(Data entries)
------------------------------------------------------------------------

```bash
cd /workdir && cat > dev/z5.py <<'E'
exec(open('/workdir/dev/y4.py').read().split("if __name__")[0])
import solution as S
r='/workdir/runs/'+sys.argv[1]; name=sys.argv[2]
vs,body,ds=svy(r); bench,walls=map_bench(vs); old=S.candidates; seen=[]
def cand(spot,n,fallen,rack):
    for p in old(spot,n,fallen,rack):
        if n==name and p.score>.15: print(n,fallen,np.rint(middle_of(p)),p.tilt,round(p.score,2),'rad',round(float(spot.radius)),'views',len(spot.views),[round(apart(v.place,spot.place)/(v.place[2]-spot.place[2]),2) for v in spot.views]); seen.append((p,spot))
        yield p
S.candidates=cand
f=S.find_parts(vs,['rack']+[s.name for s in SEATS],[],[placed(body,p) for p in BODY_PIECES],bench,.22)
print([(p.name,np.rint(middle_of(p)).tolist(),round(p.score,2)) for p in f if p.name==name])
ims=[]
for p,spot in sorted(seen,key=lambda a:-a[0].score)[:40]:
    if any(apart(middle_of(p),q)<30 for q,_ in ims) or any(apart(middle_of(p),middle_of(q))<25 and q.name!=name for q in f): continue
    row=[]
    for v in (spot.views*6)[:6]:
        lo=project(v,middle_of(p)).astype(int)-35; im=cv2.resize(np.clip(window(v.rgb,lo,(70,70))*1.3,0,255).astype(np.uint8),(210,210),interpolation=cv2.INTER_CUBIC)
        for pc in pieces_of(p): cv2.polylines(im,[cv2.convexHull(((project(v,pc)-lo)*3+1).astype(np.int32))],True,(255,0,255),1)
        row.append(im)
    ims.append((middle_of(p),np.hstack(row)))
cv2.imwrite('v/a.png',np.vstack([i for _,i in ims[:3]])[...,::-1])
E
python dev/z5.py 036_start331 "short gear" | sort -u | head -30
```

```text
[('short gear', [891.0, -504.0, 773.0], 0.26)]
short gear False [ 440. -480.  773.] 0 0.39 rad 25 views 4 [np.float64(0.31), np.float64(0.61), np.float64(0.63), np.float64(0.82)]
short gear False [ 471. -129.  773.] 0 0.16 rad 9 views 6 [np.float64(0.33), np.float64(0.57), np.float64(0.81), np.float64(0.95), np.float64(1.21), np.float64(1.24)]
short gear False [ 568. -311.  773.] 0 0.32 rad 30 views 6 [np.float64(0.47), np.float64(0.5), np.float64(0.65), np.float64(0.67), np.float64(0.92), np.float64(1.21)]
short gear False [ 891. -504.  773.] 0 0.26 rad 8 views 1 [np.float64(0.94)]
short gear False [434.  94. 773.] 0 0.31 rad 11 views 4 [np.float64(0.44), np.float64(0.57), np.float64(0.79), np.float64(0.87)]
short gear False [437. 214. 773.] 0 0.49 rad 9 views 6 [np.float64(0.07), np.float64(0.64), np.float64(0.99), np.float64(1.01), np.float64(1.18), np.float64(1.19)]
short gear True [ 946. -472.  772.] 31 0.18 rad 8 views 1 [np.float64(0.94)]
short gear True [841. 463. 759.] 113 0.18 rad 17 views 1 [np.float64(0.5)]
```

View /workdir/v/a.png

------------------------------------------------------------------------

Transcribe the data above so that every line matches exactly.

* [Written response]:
```bash
cd /workdir && cat > dev/z5.py <<'E'
exec(open('/workdir/dev/y4.py').read().split("if __name__")[0])
import solution as S
r='/workdir/runs/'+sys.argv[1]; name=sys.argv[2]
vs,body,ds=svy(r); bench,walls=map_bench(vs); old=S.candidates; seen=[]
def cand(spot,n,fallen,rack):
    for p in old(spot,n,fallen,rack):
        if n==name and p.score>.15: print(n,fallen,np.rint(middle_of(p)),p.tilt,round(p.score,2),'rad',round(float(spot.radius)),'views',len(spot.views),[round(apart(v.place,spot.place)/(v.place[2]-spot.place[2]),2) for v in spot.views]); seen.append((p,spot))
        yield p
S.candidates=cand
f=S.find_parts(vs,['rack']+[s.name for s in SEATS],[],[placed(body,p) for p in BODY_PIECES],bench,.22)
print([(p.name,np.rint(middle_of(p)).tolist(),round(p.score,2)) for p in f if p.name==name])
ims=[]
for p,spot in sorted(seen,key=lambda a:-a[0].score)[:40]:
    if any(apart(middle_of(p),q)<30 for q,_ in ims) or any(apart(middle_of(p),middle_of(q))<25 and q.name!=name for q in f): continue
    row=[]
    for v in (spot.views*6)[:6]:
        lo=project(v,middle_of(p)).astype(int)-35; im=cv2.resize(np.clip(window(v.rgb,lo,(70,70))*1.3,0,255).astype(np.uint8),(210,210),interpolation=cv2.INTER_CUBIC)
        for pc in pieces_of(p): cv2.polylines(im,[cv2.convexHull(((project(v,pc)-lo)*3+1).astype(np.int32))],True,(255,0,255),1)
        row.append(im)
    ims.append((middle_of(p),np.hstack(row)))
cv2.imwrite('v/a.png',np.vstack([i for _,i in ims[:3]])[...,::-1])
E
python dev/z5.py 036_start331 "short gear" | sort -u | head -30
```

```text
[('short gear', [891.0, -504.0, 773.0], 0.26)]
short gear False [ 440. -480.  773.] 0 0.39 rad 25 views 4 [np.float64(0.31), np.float64(0.61), np.float64(0.63), np.float64(0.82)]
short gear False [ 471. -129.  773.] 0 0.16 rad 9 views 6 [np.float64(0.33), np.float64(0.57), np.float64(0.81), np.float64(0.95), np.float64(1.21), np.float64(1.24)]
short gear False [ 568. -311.  773.] 0 0.32 rad 30 views 6 [np.float64(0.47), np.float64(0.5), np.float64(0.65), np.float64(0.67), np.float64(0.92), np.float64(1.21)]
short gear False [ 891. -504.  773.] 0 0.26 rad 8 views 1 [np.float64(0.94)]
short gear False [434.  94. 773.] 0 0.31 rad 11 views 4 [np.float64(0.44), np.float64(0.57), np.float64(0.79), np.float64(0.87)]
short gear False [437. 214. 773.] 0 0.49 rad 9 views 6 [np.float64(0.07), np.float64(0.64), np.float64(0.99), np.float64(1.01), np.float64(1.18), np.float64(1.19)]
short gear True [ 946. -472.  772.] 31 0.18 rad 8 views 1 [np.float64(0.94)]
short gear True [841. 463. 759.] 113 0.18 rad 17 views 1 [np.float64(0.5)]
```

View /workdir/v/a.png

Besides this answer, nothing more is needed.